Stuck in an Elevator

I spent two hours stuck in an elevator alone this afternoon. Let me dispel the  common beliefs that there is an emergency hatch or that people will readily come to get you; you are pretty much alone. I spent about thirty minutes pressing the help and alarm buttons intermittently to little avail. Eventually a security guard came along and began the process of getting the elevator company representative to come and get me out.

Top Five Things I Learned While Stuck in an Elevator

  1. Elevators are solid boxes with no alternative exits.
  2. Solitary confinement is no fun without reading material.
  3. The fan noise is just that…noise.
  4. The help button calls random people who only say hello once before hanging up.
  5. Firemen do not like being called to get a man out of an elevator.

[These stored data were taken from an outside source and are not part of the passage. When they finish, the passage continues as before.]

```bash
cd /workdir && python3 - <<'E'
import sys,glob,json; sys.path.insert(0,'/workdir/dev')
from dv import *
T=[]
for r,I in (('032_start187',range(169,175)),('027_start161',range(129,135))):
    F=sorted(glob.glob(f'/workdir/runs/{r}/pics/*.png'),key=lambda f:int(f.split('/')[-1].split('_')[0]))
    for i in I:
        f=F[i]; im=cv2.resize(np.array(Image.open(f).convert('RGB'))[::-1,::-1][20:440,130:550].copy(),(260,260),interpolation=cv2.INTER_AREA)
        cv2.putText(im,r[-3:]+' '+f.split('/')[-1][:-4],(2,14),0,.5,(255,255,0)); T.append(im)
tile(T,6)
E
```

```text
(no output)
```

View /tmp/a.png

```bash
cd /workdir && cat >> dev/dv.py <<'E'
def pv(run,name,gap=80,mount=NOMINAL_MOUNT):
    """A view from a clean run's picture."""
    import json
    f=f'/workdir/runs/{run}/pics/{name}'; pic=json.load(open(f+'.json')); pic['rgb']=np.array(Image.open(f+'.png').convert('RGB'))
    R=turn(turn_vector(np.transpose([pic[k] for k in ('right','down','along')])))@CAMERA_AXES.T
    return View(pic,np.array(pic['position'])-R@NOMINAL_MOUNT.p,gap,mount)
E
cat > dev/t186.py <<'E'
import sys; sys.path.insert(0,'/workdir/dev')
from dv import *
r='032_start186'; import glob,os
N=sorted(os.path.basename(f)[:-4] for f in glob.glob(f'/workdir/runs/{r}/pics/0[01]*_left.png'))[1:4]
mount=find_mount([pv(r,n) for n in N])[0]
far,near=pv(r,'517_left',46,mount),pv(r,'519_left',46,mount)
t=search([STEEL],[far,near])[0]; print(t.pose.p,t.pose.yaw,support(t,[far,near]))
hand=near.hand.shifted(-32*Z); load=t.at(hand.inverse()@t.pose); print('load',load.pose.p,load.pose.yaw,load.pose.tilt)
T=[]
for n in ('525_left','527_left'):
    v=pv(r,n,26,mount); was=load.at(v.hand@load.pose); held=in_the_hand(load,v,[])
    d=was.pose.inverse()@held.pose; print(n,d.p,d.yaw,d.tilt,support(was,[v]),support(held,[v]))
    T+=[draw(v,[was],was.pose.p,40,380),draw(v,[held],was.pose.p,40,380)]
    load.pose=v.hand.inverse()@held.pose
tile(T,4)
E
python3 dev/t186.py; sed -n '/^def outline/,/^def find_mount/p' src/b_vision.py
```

On to topics more soothing to the human condition: the cigar scene in Havana. Before expounding on the brilliant revelations I enjoyed while sampling the finest tobaccos and rums, let me qualify that I fully understand that cigars are not healthy and that alcohol is addictive. I am not a smoker. I grew up with three cigarette chain-smokers, and I detest the stale smoke smells and hacking coughs tobacco can produce. At the same time, I adore finely crafted products that are meant for aficionados at appropriate times in moderation. Personally, I might be able to smoke one cigar a month, and half of the time I feel pretty ill afterwards. However, I love the smell of tobacco and cedar in a humid environment, and the ritual of cigar smoking is life-affirming. Yes, smoking sticks regularly will kill you, but so will regularly eating McDonalds, watching TV and talking on your cellphone while driving. When these comparisons are made the validity of the New Puritans become less clear.

Canadians are permitted to purchase 50 cigars without paying duty at the border. 50 cigars are a lot for a non-smoker to buy, but given the considerably cheaper prices, higher quality of product and that there was nothing else to buy in Cuba, I decided to buy two boxes of 25 cigars. V.’s suggestion was to try a different cigar each night while we were in Havana so that I had a good idea of what I was getting. While it was an excellent suggestion, V. was not overly impressed with the “dirty socks” smell produced by my first and second cigar choices (a Cohiba from the Partagas Factory tour and an Upmann from El Templete restaurant). She was quite right, and I did do my best to take things outside or where there was ventilation – like the balcony of Hotel Florida while watching lightning and listening to a bass play some Cuban jazz into the night.

The major revelation I had while going to the better humidors was that the selection was pretty limited and questionable even there.  Hotel Nacional, Partagas, and visits to a few other well-known shops revealed a lot of Cohiba for tourists and a random collection of other brands. Their main raison d’etre was to sell souvenirs to tourists looking for Cohiba to smoke by the pool of an all-inclusive. With each visit, I decided that the best chance I had of buying quality boxes was at my hotel’s humidor, NH Parque Centrale. There I was able to try a Hoyo de Monterray, a Vegas Robaina, a Partagas and a Montecristo over our stay. After many returns we gained some confidence from the matron overlooking the lounge, and buying items regularly made her more confident to try her English. V.’s least stinky favourite was the Vegas Robaina Unico, and I was able to score a box of aged 2007s which was approved by the store matron as being a lucky find (though in a box that was less immaculate than the 2009s). The Vegas brand is newer than Romeo y Julieta or Cohiba, but they are well-appointed and milder to the palette. As pyramids, they also look more attractive and smoke cooler.

The second choice was an H. Upmann 2009 Magnum 48 Limited Edition. Short, rich and beautifully rolled, I really connected with these as a second choice that would serve as a solid counterpoint to the Robaina brand.

Next, I had to get them home and keep them from turning to dust like the Romeo y Julietas I bought in Paris last year. Between the fridge and bags, I only had a few days before they started losing their worth so I headed to The Smokin’ Cigar Inc. on Bayview Avenue. Fortunately, I again lucked out and saved 35% on a gorgeous red lacquer box humidor made out of Spanish cedar. I am currently in the process of trying to acclimatize it to the cigars, which is not as simple as you might think.  

Yo ho ho…the bottle of rum? We decided after trying a few different brands and vintages that the Barrel Proof Havana Club was the best buy at $35 for a litre. We did have a beautiful aged rum at the hotel, but it was not available anywhere in the Havana stores, so we bought what we thought would go well with a cold Canadian night.